In a class of its own
You wouldn't necessarily give it to her, especially because of her cheerful and informal manner, but she is a multiple American and world champion and the only American to have mastered a climbing difficulty grade of 9a (French difficulty scale 1-9b). At the age of 14, she already won her first American championship title in the discipline "Lead" in Denver/Colorado, which she repeated two years later in Montreal, Canada. In 2011, she won the silver medal in the "Bouldering" discipline at the World Championships in Arco, Italy. Thanks to an 8th place in the discipline "Lead" and the 52nd place in the discipline "Speed" she won the world championship title across all disciplines.
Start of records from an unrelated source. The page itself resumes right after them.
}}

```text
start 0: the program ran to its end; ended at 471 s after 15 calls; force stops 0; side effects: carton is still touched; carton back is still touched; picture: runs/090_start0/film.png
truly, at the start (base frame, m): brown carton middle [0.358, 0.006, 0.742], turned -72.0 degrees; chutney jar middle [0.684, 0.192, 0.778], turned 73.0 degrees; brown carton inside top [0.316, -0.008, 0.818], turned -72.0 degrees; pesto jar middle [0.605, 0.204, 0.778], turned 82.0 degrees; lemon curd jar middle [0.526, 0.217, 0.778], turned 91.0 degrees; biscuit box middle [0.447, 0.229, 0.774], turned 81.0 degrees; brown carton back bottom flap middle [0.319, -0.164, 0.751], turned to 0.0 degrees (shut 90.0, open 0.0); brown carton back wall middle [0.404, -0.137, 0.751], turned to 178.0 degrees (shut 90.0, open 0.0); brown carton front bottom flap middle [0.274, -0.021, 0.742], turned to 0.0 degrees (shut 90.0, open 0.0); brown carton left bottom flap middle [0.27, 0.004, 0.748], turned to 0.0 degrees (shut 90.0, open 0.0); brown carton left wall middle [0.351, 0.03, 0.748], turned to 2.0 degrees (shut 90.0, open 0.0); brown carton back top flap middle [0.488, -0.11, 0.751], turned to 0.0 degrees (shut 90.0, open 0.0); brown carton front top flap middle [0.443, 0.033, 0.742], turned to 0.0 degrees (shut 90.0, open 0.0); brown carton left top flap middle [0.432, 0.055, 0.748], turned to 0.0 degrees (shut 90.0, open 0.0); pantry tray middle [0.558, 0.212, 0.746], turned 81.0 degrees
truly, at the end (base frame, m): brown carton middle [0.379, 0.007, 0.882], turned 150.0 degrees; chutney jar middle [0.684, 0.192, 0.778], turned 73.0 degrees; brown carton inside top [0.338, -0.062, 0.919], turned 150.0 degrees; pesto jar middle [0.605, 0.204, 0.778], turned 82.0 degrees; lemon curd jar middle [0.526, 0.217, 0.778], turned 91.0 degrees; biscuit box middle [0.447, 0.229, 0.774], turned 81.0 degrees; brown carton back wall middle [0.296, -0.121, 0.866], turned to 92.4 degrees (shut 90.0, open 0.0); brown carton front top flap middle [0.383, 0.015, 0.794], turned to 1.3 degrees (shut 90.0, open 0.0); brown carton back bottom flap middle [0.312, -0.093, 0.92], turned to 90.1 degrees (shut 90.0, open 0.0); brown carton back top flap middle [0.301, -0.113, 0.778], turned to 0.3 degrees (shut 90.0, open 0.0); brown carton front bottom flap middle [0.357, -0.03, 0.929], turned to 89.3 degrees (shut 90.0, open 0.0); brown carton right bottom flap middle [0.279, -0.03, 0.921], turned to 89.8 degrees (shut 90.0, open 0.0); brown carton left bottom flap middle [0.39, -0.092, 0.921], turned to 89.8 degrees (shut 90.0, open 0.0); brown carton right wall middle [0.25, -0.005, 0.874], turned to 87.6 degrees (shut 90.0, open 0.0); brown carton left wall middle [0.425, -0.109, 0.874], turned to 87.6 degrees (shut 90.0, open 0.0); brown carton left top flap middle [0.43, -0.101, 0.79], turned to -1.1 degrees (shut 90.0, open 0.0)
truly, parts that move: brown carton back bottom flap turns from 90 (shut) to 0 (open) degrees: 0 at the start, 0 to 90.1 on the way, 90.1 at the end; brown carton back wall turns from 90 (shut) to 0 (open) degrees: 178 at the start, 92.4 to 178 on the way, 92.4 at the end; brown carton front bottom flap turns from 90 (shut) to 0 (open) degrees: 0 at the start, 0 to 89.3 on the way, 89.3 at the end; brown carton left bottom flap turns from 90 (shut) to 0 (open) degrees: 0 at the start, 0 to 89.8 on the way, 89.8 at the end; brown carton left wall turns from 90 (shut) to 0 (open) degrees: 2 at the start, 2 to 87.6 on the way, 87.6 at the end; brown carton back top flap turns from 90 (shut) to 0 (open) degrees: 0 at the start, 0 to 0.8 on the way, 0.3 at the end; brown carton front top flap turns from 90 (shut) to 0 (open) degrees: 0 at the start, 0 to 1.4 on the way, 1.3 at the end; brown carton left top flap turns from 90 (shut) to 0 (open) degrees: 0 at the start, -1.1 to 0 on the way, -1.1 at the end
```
Between 2010 and 2012, she also took several victories of the Pan-American Championship and the National Championship. Since 2011, she can be seen rock climbing on challenging routes, ranging in difficulty from 8b - 9a. Difficulty grades between 8a to 8b mean that the climbing routes are "very difficult" and are reserved for top athletes who require several days to several weeks of preparation, including trying out the route, to master the route. Routes with difficulty grades 8c and higher are "unimaginably difficult" and represent the current limit of the world's climbing elite, which only a handful of climbers around the world can master. Given this impressive performance requirement, one really has to take one's hat off to her. In 2011 and 2012 in particular, she completed the most demanding climbs in Magalef, Spain, Maple Canyon, South Africa, or Red River Gorge, a canyon in Kentucky, USA. On November 15, 2011, at Red River Gorge, she mastered the tour "Pure Imagination" with 9a difficulty on an overhanging wall, which was later downgraded to 8c. In April 2012, she definitely conquered this hurdle when she mastered the tour "Era Vella" in Magalef, Spain, with difficulty grade 9a. She is the only North American woman who has ever successfully climbed such a difficulty. It is therefore not without reason that she is currently considered the best outdoor climber in the world.